I have a question concerning this op-amp problem for which I need to find an expression for \$v_{out}(t)\$, where \$V_B\$ has a constant value:

^{simulate this circuit – Schematic created using CircuitLab}

So far, I've found that we can describe \$v_{out}(t)\$ by the following equation :

$$v_{out}(t) = R_2 \times I_{R_2} $$

And I know that :

$$V^{-} = V^{+}$$.

Now, I have some problems to use \$R_1\$ in the analysis, since I know that the current passing through it is \$0 A \$.

Therefore, I tried to use another equation with the gain of the op-amp :

$$V_{out} = A \left( V_{in} – V_B \right)$$

But I don't think I can find an expression. Therefore, **I wanted to know if it's possible to find an expression without using this last equation ?**

Edit : Added the original problem. The text is the following :

```
Pour ce circuit VB est constante. Déterminer vout(t) en fonction de
vin(t) et des autres paramètres. Calculer sa transformée de Laplace
en fonction de Vin(s).
```

## Best Answer

This is not true for your circuit.

This rule becomes true when you set up a circuit with negative feedback. Your circuit does not use negative feedback, so you can't use this rule.

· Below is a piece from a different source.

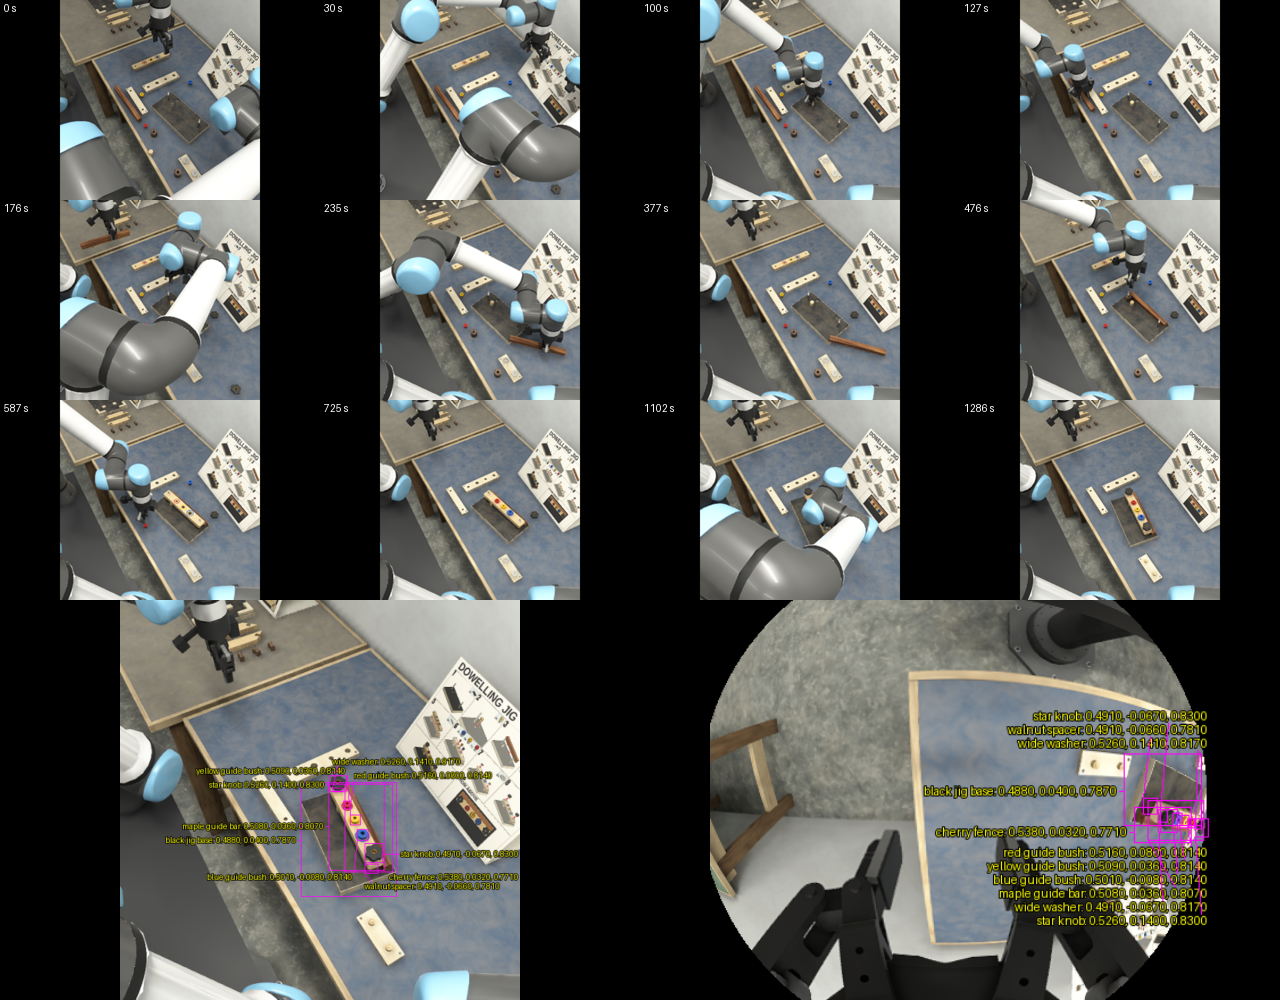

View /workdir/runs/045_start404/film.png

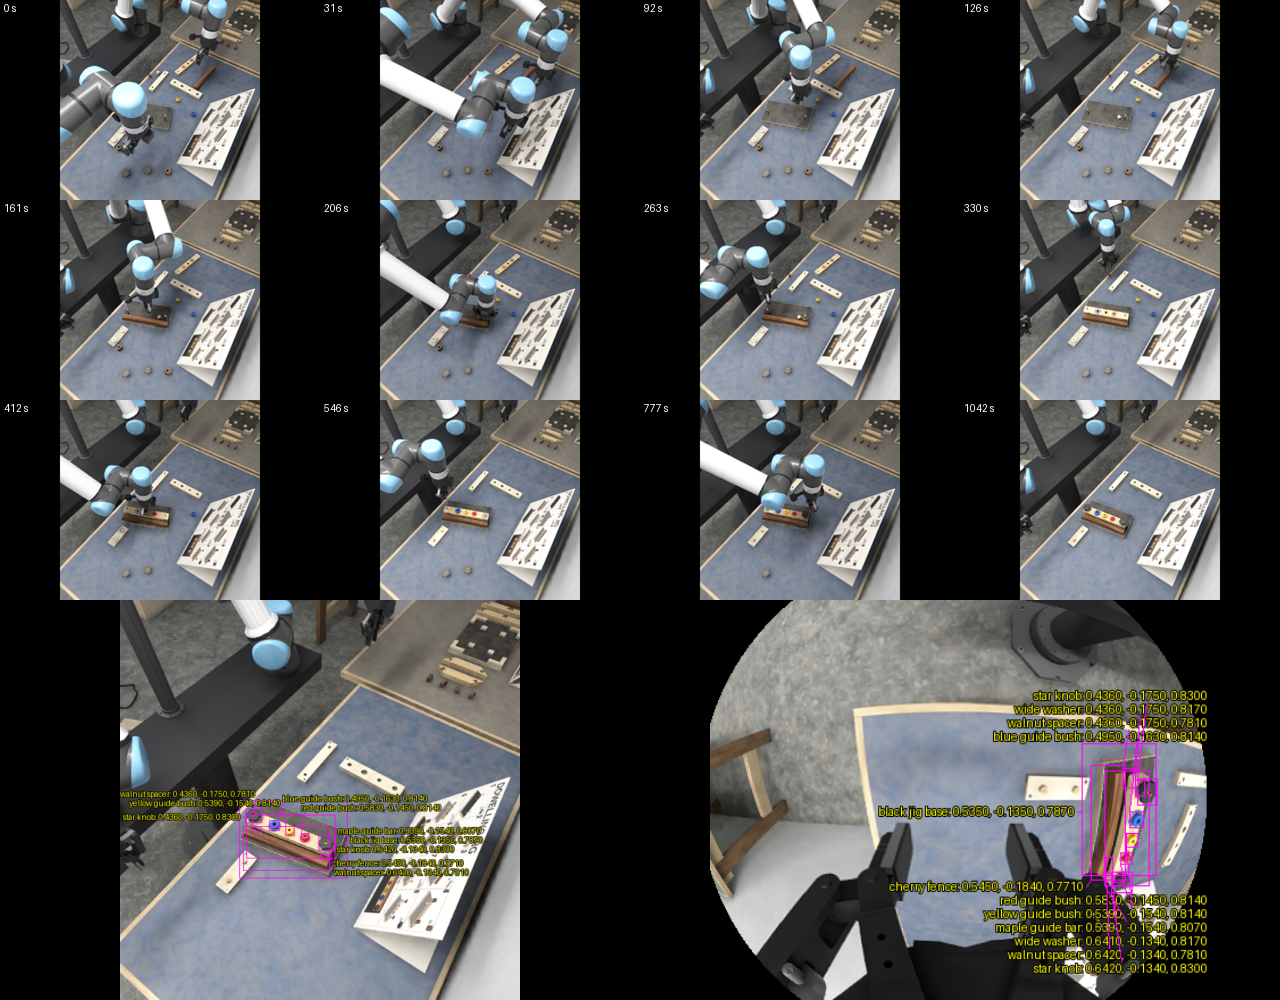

In your circuit, \$v_{out}\$ will be approximately equal to the positive supply rail when \$v_{in}>V_B\$. \$v_{out}\$ will be approximately equal to the negative supply rail when \$v_{in}<V_B\$.

To know the output when \$v_{in}\$ is very close to \$V_B\$, you'd need to know the op-amp's gain and offset voltage. To analyze it for a quickly varying \$v_{in}(t)\$ you'd need to know more about the internal workings of the op-amp, its slew rate limit, etc.